The present landscape of French ethnologie is diverse and fragmented, from Marc Abélès political anthropology (1992, 2001) to Jean-Pierre Olivier de Sardan's Anthropologie du développement (2005), passing by Jeanne Favret-Saada (2009), Christian Bromberger (1998) and Alban Bensa (2006). There are indeed multiple anthropologies in France today, many of them having ingeniously incorporated influences from British and American traditions. Yet, the impact of Claude Lévi-Strauss is paradigmatically enormous and subsequent generations of anthropologists are still compelled to define themselves in relationship to him—either to strongly oppose his work (as Georges Balandier did), to part ways with it whilst recognizing Lévi-Strauss immense influence on their intellectual effort (such as Pierre Bourdieu and Marc Abélès), or to creatively pursue the structuralist agenda, a perspective held by Philippe Descola at his best. In this review, I would like to take the piece discussed here as a text embodying a legacy of Claude Lévi-Strauss's work, but also as an attempt to move beyond it by entering into discussion with post-structuralist scholars, such as Pierre Bourdieu, Dan Sperber, and Bruno Latour. It constitutes an excellent illustration of a well-represented domain of anthropological inquiry in France, where discussions about cognition, perception, dispositions, praxis, structure, and the search for universals have been for long paradigmatic.

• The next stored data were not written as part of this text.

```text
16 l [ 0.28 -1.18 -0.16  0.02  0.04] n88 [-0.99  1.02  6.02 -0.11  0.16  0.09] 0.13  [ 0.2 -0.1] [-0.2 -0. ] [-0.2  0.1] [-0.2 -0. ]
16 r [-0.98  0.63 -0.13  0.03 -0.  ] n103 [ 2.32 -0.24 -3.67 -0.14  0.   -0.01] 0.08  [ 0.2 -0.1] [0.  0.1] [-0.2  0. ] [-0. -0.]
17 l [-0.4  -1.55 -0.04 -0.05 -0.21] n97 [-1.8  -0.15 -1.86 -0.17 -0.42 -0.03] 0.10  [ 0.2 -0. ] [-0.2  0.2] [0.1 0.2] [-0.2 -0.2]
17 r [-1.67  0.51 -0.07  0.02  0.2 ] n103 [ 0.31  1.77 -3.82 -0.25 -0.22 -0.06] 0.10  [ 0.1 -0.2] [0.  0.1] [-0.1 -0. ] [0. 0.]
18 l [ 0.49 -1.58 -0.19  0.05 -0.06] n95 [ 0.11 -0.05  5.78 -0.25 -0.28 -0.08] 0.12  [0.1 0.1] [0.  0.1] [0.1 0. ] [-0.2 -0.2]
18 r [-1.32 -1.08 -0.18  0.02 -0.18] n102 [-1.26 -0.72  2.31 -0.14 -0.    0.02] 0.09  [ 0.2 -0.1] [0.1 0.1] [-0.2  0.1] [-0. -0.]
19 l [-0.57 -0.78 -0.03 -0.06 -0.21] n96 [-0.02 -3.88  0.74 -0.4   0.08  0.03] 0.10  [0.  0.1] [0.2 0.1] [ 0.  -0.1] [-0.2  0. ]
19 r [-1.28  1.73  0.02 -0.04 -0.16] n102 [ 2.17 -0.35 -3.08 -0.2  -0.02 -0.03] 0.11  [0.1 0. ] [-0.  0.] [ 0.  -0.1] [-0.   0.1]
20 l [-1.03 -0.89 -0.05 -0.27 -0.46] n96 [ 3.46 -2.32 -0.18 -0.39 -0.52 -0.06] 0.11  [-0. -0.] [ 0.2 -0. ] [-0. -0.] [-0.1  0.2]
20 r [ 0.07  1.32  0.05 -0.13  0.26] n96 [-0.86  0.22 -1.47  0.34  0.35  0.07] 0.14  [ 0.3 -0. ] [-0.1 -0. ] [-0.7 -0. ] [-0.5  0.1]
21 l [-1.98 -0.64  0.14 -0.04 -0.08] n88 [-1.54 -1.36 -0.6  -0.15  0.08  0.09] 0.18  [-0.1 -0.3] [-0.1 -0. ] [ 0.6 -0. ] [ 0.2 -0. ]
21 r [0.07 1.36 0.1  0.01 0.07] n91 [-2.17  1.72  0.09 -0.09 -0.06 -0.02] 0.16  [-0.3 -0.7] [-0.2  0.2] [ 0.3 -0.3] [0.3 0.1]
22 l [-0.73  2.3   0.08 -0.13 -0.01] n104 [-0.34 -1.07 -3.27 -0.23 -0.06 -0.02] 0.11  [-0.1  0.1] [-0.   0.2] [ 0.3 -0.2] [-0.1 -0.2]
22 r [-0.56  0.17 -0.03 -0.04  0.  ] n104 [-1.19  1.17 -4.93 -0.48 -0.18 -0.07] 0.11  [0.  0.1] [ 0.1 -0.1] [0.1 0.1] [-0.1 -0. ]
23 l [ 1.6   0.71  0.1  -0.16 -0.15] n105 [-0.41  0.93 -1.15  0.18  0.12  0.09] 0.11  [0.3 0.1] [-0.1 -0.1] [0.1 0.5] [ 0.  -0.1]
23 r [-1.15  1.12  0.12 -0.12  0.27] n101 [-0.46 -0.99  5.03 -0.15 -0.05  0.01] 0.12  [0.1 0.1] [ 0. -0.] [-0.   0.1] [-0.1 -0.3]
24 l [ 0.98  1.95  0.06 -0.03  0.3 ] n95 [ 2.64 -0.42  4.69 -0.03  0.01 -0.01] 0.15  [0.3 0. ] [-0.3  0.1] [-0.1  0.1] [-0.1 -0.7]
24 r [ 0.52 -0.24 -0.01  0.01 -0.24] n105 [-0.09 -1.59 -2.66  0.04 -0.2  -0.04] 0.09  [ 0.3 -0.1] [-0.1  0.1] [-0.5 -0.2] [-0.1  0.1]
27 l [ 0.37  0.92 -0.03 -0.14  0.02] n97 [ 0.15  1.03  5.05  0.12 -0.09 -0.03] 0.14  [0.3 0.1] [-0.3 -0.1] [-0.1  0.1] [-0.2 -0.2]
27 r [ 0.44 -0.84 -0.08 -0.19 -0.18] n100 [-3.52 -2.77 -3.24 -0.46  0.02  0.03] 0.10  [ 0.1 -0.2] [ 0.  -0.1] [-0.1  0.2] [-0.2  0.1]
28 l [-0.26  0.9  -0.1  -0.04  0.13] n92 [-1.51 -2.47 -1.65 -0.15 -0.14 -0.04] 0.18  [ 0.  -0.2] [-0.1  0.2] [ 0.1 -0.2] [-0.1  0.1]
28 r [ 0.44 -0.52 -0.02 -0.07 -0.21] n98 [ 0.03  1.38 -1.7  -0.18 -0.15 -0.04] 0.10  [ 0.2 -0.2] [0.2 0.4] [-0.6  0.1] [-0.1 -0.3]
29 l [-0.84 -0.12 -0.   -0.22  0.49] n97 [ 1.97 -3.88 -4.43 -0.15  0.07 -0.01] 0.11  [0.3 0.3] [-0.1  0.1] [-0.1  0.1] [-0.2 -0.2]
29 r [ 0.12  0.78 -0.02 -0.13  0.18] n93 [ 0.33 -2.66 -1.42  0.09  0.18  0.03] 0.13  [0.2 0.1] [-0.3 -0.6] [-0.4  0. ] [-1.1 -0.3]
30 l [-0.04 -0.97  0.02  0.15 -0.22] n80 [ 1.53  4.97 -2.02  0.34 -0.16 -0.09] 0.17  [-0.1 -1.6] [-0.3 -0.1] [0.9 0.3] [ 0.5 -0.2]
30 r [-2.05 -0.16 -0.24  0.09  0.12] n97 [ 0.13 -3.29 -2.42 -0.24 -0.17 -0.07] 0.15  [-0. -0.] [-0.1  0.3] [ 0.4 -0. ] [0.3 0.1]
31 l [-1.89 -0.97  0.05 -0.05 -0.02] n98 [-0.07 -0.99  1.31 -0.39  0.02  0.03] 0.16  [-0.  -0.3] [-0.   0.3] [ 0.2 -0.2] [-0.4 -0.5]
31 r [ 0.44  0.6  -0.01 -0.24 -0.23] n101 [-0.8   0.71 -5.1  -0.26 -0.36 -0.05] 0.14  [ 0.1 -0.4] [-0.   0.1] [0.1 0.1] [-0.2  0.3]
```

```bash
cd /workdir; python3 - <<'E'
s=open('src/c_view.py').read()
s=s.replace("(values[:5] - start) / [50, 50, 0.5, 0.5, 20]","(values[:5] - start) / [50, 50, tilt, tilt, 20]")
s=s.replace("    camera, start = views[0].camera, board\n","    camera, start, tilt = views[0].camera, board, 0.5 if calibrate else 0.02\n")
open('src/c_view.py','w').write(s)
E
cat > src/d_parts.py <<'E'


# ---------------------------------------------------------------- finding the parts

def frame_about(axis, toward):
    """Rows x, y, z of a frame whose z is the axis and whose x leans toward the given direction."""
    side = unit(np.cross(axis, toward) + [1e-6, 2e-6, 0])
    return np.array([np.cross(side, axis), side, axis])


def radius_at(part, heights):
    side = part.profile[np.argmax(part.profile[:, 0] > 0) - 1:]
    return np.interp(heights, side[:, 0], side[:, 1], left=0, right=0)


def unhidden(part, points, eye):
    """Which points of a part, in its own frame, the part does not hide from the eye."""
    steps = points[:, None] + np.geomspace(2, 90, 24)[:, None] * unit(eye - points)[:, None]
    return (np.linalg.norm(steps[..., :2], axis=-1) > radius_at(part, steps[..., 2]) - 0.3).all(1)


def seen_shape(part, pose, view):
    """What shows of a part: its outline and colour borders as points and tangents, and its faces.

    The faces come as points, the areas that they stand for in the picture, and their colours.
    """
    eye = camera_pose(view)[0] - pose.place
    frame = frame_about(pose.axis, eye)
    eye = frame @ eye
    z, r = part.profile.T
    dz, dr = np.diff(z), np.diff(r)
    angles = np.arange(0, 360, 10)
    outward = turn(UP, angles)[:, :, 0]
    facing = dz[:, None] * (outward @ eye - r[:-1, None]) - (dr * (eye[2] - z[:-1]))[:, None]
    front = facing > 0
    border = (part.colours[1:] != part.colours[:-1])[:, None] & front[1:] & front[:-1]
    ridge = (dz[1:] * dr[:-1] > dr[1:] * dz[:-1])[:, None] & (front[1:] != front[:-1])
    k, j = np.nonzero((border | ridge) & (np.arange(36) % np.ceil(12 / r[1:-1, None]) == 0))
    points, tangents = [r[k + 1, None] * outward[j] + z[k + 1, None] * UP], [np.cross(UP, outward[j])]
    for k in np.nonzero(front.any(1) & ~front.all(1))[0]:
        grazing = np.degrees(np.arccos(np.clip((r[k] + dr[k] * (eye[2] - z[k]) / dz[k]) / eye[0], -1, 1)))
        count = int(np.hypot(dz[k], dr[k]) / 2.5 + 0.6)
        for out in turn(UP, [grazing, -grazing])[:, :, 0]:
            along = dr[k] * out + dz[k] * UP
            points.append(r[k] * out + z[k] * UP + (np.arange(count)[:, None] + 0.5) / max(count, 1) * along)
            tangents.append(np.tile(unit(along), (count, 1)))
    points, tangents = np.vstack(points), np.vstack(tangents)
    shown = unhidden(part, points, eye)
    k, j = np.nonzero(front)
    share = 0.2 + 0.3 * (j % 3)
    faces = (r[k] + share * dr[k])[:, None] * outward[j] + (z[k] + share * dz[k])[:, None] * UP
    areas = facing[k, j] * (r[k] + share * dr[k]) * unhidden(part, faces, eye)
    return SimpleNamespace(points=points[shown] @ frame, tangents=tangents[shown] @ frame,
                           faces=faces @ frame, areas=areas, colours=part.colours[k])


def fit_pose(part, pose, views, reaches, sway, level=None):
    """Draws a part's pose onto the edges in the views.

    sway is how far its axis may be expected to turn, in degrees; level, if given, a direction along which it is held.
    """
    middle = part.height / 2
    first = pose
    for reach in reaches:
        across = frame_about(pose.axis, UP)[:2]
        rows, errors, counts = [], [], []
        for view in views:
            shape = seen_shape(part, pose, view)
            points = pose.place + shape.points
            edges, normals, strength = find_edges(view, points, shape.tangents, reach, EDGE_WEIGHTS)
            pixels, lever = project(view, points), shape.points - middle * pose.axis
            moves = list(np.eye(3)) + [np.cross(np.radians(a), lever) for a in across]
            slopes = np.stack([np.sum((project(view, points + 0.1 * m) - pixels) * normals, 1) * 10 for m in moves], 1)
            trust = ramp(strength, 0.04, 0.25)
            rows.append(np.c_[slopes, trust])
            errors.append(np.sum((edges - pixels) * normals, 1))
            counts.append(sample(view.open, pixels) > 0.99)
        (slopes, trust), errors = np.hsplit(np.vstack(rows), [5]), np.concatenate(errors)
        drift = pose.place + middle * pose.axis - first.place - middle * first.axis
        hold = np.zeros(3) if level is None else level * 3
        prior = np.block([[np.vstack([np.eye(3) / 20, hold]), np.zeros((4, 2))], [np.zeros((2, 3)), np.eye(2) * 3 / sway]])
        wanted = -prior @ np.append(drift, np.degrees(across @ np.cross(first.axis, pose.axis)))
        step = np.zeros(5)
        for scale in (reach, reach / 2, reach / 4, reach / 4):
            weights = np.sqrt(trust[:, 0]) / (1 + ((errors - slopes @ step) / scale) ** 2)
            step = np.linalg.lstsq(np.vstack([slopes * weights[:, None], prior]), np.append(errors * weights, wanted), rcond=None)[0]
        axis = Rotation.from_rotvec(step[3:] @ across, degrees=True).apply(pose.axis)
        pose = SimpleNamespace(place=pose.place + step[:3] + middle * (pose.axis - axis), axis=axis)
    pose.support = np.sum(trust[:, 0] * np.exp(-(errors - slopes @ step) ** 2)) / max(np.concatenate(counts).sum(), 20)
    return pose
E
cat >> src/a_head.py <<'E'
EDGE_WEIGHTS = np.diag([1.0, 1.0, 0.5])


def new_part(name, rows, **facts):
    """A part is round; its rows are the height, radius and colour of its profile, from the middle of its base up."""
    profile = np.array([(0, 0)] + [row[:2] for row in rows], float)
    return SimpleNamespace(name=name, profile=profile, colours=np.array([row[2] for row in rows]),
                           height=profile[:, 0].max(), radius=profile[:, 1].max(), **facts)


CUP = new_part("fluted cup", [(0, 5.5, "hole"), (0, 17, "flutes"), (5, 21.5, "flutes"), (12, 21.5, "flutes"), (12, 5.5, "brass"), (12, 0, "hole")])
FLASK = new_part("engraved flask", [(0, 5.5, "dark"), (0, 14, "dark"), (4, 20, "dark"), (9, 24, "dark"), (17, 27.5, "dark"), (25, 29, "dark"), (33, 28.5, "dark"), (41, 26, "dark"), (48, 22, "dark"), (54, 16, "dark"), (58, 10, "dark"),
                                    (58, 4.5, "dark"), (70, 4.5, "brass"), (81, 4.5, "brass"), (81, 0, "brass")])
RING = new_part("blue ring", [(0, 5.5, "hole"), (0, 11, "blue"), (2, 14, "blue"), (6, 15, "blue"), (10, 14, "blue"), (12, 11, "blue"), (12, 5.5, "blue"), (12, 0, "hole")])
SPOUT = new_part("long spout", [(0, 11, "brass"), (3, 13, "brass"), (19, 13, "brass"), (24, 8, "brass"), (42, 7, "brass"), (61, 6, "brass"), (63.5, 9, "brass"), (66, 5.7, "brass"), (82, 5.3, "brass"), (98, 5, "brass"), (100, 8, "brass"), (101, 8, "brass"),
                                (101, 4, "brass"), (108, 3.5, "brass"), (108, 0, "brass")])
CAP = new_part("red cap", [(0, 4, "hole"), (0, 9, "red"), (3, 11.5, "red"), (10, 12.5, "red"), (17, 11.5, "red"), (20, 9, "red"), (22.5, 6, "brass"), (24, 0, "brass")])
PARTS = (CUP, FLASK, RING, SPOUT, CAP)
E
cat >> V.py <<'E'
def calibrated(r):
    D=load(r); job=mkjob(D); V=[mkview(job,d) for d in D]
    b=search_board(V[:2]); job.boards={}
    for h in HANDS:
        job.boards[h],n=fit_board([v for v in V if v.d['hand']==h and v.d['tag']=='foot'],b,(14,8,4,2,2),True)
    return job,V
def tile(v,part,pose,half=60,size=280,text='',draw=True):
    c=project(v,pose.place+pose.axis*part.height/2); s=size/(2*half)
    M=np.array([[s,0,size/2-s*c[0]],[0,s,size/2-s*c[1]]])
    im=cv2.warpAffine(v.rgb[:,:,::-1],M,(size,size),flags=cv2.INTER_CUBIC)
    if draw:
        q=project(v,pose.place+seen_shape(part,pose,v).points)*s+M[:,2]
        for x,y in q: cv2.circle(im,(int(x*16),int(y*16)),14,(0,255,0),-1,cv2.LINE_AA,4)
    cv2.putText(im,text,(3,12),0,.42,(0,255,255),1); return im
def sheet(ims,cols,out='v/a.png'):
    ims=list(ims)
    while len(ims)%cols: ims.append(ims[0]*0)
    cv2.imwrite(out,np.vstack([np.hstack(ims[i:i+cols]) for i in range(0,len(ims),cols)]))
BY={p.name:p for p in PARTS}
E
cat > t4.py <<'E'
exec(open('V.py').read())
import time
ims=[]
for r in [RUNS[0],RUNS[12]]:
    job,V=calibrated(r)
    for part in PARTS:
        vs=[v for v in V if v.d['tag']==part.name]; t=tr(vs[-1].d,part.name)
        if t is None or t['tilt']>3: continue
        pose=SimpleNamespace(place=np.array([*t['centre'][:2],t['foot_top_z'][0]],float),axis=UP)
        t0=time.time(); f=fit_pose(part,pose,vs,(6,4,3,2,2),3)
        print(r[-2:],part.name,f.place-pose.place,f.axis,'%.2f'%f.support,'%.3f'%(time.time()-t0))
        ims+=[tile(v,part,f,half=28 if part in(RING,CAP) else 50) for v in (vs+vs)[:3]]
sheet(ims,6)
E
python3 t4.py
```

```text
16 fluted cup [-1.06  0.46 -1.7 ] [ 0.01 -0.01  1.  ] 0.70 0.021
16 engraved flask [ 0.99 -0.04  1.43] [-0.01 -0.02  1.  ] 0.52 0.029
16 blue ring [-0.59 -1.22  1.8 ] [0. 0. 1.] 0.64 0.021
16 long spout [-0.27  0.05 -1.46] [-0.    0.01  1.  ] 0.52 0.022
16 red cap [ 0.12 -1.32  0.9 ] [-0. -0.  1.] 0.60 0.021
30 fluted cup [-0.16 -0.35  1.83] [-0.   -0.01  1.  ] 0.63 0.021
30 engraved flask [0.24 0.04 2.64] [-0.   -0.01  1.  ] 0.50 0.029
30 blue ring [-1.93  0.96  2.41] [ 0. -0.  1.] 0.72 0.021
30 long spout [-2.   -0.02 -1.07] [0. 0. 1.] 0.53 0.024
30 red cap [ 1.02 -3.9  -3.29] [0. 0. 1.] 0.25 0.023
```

An Anthropology Beyond Nature and Culture

Philippe Descola is a prominent French anthropologist who, for the last 30 years, has conducted extensive ethnographical research in the Amazon among the Achuar people located at the border of Ecuador and belonging to the Jivaro linguistic cluster. He is the Director of the Laboratoire d'Anthropologie Sociale (Laboratory of Social Anthropology) and is a Professor at College de France (where he holds the Chair in the Anthropology of Nature), a very distinguished position in French academy, formerly occupied by Claude Lévi-Strauss and Françoise Héritier. In fact, Par-delà Nature et Culture constitutes an elaboration of Descola's last two pieces, both translated in English, In the Society of Nature (1996 [1986]) and The Spears of Twilight (1998 [1994]). Whilst the first exemplifies a [End Page 680] fine-grained ethnography of Achuar material and symbolic relationships with their environment (that we, Westerners, would wrongly term "nature" ), the second belongs to a different genre, a monograph of Achuar society and a personal and philosophical essay all at once, which reminds us of Tristes Tropiques by Lévi-Strauss, Descola's mentor and Ph.D. supervisor. Building on his previous ethnographical research, the book presented here offers us a vast regional comparative work, mostly drawing on examples taken from so-called "non-industrial" societies, and a stimulating piece of anthropological theory. It invites us to penetrate the multilayered complexity of diverse symbolic and...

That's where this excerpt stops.